How to Diagnose Water Heater Problems

How to Diagnose Water Heater Problems
November 10, 2011 Lorelie

Water heater problems are usually very annoying as they seem to occur when you need hot water the most, such as when you’re taking a shower or when you’re doing laundry.  Although many symptoms of water heater problems can be identified earlier on, most of the time these symptoms are left ignored.  The truth is some of the water heater problems can be fixed in simple steps.  Despite this, you need to be very careful and take necessary precautions in order not to injure yourself or cause damage to your water heating unit.  In addition, if you are not confident with your do-it-yourself skills, it is simply best to seek the help of a professional technician to identify and solve your water heater problems for you.

Diagnosing and troubleshooting water heater problem is easy if you understand the inner working to how your water heater works.  Reading the manual of your unit or doing some research over the internet will help you gain basic understanding.  In fact, you will be surprised to find out how easy it is to diagnose some of the common water heater problems and how easy they are to repair.  Some of these repairs can be accomplished yourself which in turn will allow you to save money on plumber bills.

When making any diagnostics or repair on your water heating unit, always make sure to turn off the gas or electricity as well as its water supply.

Water Heater Leak – the dripping of water or pooling of water underneath your water heating units is perhaps the most common type of water heater problem.  This type of problem can occur from a multitude of places or connections in your system.  If such problem only occurs during the cold season, then the problem might only be due to condensation.  However, if it occurs even during the summer months, then expect to have a leaking problem.  Tightening certain bolts and connections will usually help to solve the problem.

Most water heater leak problems occur from either a loose or faulty temperature/pressure relief valve, or from the unit’s drain valve.  Replacing these is both easy and inexpensive.  On electric water heating units, the problem sometimes fall with the gaskets.

A leaking water heater is truly a big problem, especially if the source of the leak cannot be easily fixed.  Corrosion is the archenemy of storage tank water heaters and if the unit has corroded enough to have leaks, replacing the water heater unit would be the best course of action.  This is because repairing the unit will only show more signs of corrosion in the unit and this rust will only get progressively worse.

Extreme Temperatures (Too Hot or Too Cold) – when the temperature is not to your liking, usually, adjusting the thermostat of your water heating unit will usually do the trick.  However, if this does not work, you will need to determine if there is something wrong with your thermostat.  Try to determine if the thermostat has current.  If it has current, then the thermostat is faulty and needs to be replaced. Although this is easy to replace and replacing it yourself can be very tempting, if your water heater unit is still under warranty it is suggested to have it serviced instead as replacing the thermostat yourself can be deemed as modifying the unit and thereby void any warranty.

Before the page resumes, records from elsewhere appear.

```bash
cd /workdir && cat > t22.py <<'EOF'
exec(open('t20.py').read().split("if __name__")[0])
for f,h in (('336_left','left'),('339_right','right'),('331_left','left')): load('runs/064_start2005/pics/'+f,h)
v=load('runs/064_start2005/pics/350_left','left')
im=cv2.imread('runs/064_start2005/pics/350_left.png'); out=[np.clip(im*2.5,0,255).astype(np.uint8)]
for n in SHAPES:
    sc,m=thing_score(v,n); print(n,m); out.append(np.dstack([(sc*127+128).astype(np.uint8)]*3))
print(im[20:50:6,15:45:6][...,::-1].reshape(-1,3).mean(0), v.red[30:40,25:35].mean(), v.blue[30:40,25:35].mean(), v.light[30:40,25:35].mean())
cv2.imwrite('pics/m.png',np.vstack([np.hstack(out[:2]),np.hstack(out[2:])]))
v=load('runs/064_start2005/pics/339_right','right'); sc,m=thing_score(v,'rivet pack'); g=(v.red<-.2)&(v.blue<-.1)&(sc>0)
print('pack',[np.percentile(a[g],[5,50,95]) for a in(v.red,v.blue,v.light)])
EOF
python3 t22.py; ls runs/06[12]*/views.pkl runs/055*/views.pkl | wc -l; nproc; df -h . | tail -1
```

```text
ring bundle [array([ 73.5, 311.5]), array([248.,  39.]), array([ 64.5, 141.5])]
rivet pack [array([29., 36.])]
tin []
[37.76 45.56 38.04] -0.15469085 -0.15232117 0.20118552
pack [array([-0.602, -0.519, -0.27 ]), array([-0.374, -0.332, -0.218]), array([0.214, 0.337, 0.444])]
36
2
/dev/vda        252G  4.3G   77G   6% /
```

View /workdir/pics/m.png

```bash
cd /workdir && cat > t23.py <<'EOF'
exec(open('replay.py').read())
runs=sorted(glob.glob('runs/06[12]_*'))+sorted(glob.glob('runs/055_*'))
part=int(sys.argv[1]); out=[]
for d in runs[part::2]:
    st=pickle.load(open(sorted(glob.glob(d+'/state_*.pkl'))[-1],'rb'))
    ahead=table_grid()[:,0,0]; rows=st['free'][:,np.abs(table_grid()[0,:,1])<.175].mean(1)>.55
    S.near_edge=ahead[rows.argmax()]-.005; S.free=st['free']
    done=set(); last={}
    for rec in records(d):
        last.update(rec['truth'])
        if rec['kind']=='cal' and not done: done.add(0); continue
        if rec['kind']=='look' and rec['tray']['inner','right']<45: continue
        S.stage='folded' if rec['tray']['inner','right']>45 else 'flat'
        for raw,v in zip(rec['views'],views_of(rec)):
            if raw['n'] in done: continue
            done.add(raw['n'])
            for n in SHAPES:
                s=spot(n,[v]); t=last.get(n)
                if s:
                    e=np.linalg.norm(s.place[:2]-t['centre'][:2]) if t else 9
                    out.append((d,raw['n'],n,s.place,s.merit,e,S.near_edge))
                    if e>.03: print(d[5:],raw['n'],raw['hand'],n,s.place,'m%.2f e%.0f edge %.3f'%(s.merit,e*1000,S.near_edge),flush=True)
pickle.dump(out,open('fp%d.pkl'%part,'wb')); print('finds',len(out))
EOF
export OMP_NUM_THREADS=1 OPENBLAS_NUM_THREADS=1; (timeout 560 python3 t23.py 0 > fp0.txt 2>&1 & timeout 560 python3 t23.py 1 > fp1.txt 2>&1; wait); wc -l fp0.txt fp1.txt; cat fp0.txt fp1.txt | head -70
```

If the water coming from your water heater is too cold and you have determined that the thermostat is working, the problem possibly lies with the dip tube.  The dip tube is simply a plastic tube and can be located near the cold water inlet.  If the dip tube is busted, it will let incoming cold water to mix in with the already heated water.  Replacing the dip tube will do the trick.

Water Heating Unit Makes Strange Sounds – this is perhaps the easiest way to determine if your water heater has signs of impending problems.  If your unit has any banging, gurgling, or popping sound, then the problem lies with the hard sediments, lime and scale buildup inside your tank.  In order to avoid such accumulation and prevent the deterioration of your water heater, it is highly recommended to flush your storage tank water heater at least every six months.  Flushing will help to remove the sediments that could potentially become the scaly deposits inside the tank.  However, if your tank has already a buildup of over six inches, it is recommended to simply replace your water heater unit.  This is actually much better as such buildup will make the water heater very inefficient.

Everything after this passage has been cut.